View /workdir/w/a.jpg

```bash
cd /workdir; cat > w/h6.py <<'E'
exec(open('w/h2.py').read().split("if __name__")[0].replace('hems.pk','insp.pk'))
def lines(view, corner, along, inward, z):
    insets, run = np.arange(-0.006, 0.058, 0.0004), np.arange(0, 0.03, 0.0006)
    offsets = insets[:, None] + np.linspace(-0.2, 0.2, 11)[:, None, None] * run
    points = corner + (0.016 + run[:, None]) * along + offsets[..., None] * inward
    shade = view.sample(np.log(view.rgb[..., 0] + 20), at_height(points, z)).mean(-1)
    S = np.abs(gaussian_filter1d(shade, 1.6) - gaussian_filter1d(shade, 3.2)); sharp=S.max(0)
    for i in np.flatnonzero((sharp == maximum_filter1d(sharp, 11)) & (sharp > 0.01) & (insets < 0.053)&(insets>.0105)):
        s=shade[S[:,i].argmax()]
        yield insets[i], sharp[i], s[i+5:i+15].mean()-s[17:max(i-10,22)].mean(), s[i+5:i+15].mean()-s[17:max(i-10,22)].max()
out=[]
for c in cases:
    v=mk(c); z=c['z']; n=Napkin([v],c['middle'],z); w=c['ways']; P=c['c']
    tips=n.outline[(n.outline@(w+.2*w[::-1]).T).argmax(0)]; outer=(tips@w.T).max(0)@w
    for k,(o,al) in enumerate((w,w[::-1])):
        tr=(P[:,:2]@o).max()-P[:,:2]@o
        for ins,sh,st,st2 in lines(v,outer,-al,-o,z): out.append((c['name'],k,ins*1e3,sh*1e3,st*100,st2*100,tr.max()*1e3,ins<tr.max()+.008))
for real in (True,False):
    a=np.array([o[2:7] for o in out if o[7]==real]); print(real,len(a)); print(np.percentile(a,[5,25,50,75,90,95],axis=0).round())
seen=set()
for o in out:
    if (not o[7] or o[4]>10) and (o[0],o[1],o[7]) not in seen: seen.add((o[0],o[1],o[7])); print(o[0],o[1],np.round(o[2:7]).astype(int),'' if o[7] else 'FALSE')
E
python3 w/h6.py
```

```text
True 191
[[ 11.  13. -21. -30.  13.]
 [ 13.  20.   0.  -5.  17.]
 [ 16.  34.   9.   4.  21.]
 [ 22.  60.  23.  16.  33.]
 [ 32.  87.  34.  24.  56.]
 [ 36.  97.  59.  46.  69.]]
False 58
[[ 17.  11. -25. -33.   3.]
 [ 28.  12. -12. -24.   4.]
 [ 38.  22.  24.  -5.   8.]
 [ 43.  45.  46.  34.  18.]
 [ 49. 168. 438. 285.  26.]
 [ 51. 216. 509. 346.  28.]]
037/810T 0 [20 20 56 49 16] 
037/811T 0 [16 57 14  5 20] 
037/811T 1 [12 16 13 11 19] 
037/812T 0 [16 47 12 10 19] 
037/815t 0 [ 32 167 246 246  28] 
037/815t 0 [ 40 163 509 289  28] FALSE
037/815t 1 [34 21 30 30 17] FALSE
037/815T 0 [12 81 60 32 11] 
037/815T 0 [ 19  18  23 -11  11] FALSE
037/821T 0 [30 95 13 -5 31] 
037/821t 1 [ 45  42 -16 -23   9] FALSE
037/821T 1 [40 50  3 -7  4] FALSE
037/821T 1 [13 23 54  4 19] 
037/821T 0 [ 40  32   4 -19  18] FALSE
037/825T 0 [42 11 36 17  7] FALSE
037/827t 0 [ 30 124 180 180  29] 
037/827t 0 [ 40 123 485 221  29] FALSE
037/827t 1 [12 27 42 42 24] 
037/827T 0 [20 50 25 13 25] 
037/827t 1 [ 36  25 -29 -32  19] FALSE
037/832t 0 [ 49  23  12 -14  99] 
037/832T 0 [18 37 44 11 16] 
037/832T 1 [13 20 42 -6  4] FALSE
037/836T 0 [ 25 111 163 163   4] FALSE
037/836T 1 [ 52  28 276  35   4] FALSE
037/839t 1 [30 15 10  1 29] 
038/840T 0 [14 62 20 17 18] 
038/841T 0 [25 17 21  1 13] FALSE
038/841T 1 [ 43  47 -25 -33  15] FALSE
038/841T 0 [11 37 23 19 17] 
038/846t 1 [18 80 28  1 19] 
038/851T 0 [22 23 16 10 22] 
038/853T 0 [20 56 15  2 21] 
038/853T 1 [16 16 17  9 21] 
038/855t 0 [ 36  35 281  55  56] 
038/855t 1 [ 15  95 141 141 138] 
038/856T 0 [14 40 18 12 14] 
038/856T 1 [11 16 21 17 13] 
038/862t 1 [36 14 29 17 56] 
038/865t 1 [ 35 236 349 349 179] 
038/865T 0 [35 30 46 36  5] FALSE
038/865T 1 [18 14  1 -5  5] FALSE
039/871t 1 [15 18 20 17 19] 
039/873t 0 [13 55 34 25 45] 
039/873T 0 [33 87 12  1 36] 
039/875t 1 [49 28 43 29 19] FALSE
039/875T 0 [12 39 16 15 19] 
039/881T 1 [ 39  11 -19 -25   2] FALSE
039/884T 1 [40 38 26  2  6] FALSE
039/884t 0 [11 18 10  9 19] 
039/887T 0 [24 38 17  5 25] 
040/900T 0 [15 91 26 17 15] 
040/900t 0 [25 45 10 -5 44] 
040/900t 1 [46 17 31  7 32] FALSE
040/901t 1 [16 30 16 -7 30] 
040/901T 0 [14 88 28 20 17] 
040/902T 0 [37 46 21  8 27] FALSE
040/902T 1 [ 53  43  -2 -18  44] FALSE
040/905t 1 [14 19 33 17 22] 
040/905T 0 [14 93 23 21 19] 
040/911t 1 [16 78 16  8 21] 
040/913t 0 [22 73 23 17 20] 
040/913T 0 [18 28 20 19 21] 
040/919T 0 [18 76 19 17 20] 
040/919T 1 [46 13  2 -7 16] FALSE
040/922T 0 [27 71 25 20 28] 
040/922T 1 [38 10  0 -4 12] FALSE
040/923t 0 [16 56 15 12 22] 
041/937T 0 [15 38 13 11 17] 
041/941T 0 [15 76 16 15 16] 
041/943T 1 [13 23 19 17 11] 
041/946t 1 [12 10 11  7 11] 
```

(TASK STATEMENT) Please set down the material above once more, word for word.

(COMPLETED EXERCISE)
View /workdir/w/a.jpg

```bash
cd /workdir; cat > w/h6.py <<'E'
exec(open('w/h2.py').read().split("if __name__")[0].replace('hems.pk','insp.pk'))
def lines(view, corner, along, inward, z):
    insets, run = np.arange(-0.006, 0.058, 0.0004), np.arange(0, 0.03, 0.0006)
    offsets = insets[:, None] + np.linspace(-0.2, 0.2, 11)[:, None, None] * run
    points = corner + (0.016 + run[:, None]) * along + offsets[..., None] * inward
    shade = view.sample(np.log(view.rgb[..., 0] + 20), at_height(points, z)).mean(-1)
    S = np.abs(gaussian_filter1d(shade, 1.6) - gaussian_filter1d(shade, 3.2)); sharp=S.max(0)
    for i in np.flatnonzero((sharp == maximum_filter1d(sharp, 11)) & (sharp > 0.01) & (insets < 0.053)&(insets>.0105)):
        s=shade[S[:,i].argmax()]
        yield insets[i], sharp[i], s[i+5:i+15].mean()-s[17:max(i-10,22)].mean(), s[i+5:i+15].mean()-s[17:max(i-10,22)].max()
out=[]
for c in cases:
    v=mk(c); z=c['z']; n=Napkin([v],c['middle'],z); w=c['ways']; P=c['c']
    tips=n.outline[(n.outline@(w+.2*w[::-1]).T).argmax(0)]; outer=(tips@w.T).max(0)@w
    for k,(o,al) in enumerate((w,w[::-1])):
        tr=(P[:,:2]@o).max()-P[:,:2]@o
        for ins,sh,st,st2 in lines(v,outer,-al,-o,z): out.append((c['name'],k,ins*1e3,sh*1e3,st*100,st2*100,tr.max()*1e3,ins<tr.max()+.008))
for real in (True,False):
    a=np.array([o[2:7] for o in out if o[7]==real]); print(real,len(a)); print(np.percentile(a,[5,25,50,75,90,95],axis=0).round())
seen=set()
for o in out:
    if (not o[7] or o[4]>10) and (o[0],o[1],o[7]) not in seen: seen.add((o[0],o[1],o[7])); print(o[0],o[1],np.round(o[2:7]).astype(int),'' if o[7] else 'FALSE')
E
python3 w/h6.py
```

```text
True 191
[[ 11.  13. -21. -30.  13.]
 [ 13.  20.   0.  -5.  17.]
 [ 16.  34.   9.   4.  21.]
 [ 22.  60.  23.  16.  33.]
 [ 32.  87.  34.  24.  56.]
 [ 36.  97.  59.  46.  69.]]
False 58
[[ 17.  11. -25. -33.   3.]
 [ 28.  12. -12. -24.   4.]
 [ 38.  22.  24.  -5.   8.]
 [ 43.  45.  46.  34.  18.]
 [ 49. 168. 438. 285.  26.]
 [ 51. 216. 509. 346.  28.]]
037/810T 0 [20 20 56 49 16] 
037/811T 0 [16 57 14  5 20] 
037/811T 1 [12 16 13 11 19] 
037/812T 0 [16 47 12 10 19] 
037/815t 0 [ 32 167 246 246  28] 
037/815t 0 [ 40 163 509 289  28] FALSE
037/815t 1 [34 21 30 30 17] FALSE
037/815T 0 [12 81 60 32 11] 
037/815T 0 [ 19  18  23 -11  11] FALSE
037/821T 0 [30 95 13 -5 31] 
037/821t 1 [ 45  42 -16 -23   9] FALSE
037/821T 1 [40 50  3 -7  4] FALSE
037/821T 1 [13 23 54  4 19] 
037/821T 0 [ 40  32   4 -19  18] FALSE
037/825T 0 [42 11 36 17  7] FALSE
037/827t 0 [ 30 124 180 180  29] 
037/827t 0 [ 40 123 485 221  29] FALSE
037/827t 1 [12 27 42 42 24] 
037/827T 0 [20 50 25 13 25] 
037/827t 1 [ 36  25 -29 -32  19] FALSE
037/832t 0 [ 49  23  12 -14  99] 
037/832T 0 [18 37 44 11 16] 
037/832T 1 [13 20 42 -6  4] FALSE
037/836T 0 [ 25 111 163 163   4] FALSE
037/836T 1 [ 52  28 276  35   4] FALSE
037/839t 1 [30 15 10  1 29] 
038/840T 0 [14 62 20 17 18] 
038/841T 0 [25 17 21  1 13] FALSE
038/841T 1 [ 43  47 -25 -33  15] FALSE
038/841T 0 [11 37 23 19 17] 
038/846t 1 [18 80 28  1 19] 
038/851T 0 [22 23 16 10 22] 
038/853T 0 [20 56 15  2 21] 
038/853T 1 [16 16 17  9 21] 
038/855t 0 [ 36  35 281  55  56] 
038/855t 1 [ 15  95 141 141 138] 
038/856T 0 [14 40 18 12 14] 
038/856T 1 [11 16 21 17 13] 
038/862t 1 [36 14 29 17 56] 
038/865t 1 [ 35 236 349 349 179] 
038/865T 0 [35 30 46 36  5] FALSE
038/865T 1 [18 14  1 -5  5] FALSE
039/871t 1 [15 18 20 17 19] 
039/873t 0 [13 55 34 25 45] 
039/873T 0 [33 87 12  1 36] 
039/875t 1 [49 28 43 29 19] FALSE
039/875T 0 [12 39 16 15 19] 
039/881T 1 [ 39  11 -19 -25   2] FALSE
039/884T 1 [40 38 26  2  6] FALSE
039/884t 0 [11 18 10  9 19] 
039/887T 0 [24 38 17  5 25] 
040/900T 0 [15 91 26 17 15] 
040/900t 0 [25 45 10 -5 44] 
040/900t 1 [46 17 31  7 32] FALSE
040/901t 1 [16 30 16 -7 30] 
040/901T 0 [14 88 28 20 17] 
040/902T 0 [37 46 21  8 27] FALSE
040/902T 1 [ 53  43  -2 -18  44] FALSE
040/905t 1 [14 19 33 17 22] 
040/905T 0 [14 93 23 21 19] 
040/911t 1 [16 78 16  8 21] 
040/913t 0 [22 73 23 17 20] 
040/913T 0 [18 28 20 19 21] 
040/919T 0 [18 76 19 17 20] 
040/919T 1 [46 13  2 -7 16] FALSE
040/922T 0 [27 71 25 20 28] 
040/922T 1 [38 10  0 -4 12] FALSE
040/923t 0 [16 56 15 12 22] 
041/937T 0 [15 38 13 11 17] 
041/941T 0 [15 76 16 15 16] 
041/943T 1 [13 23 19 17 11] 
041/946t 1 [12 10 11  7 11] 
```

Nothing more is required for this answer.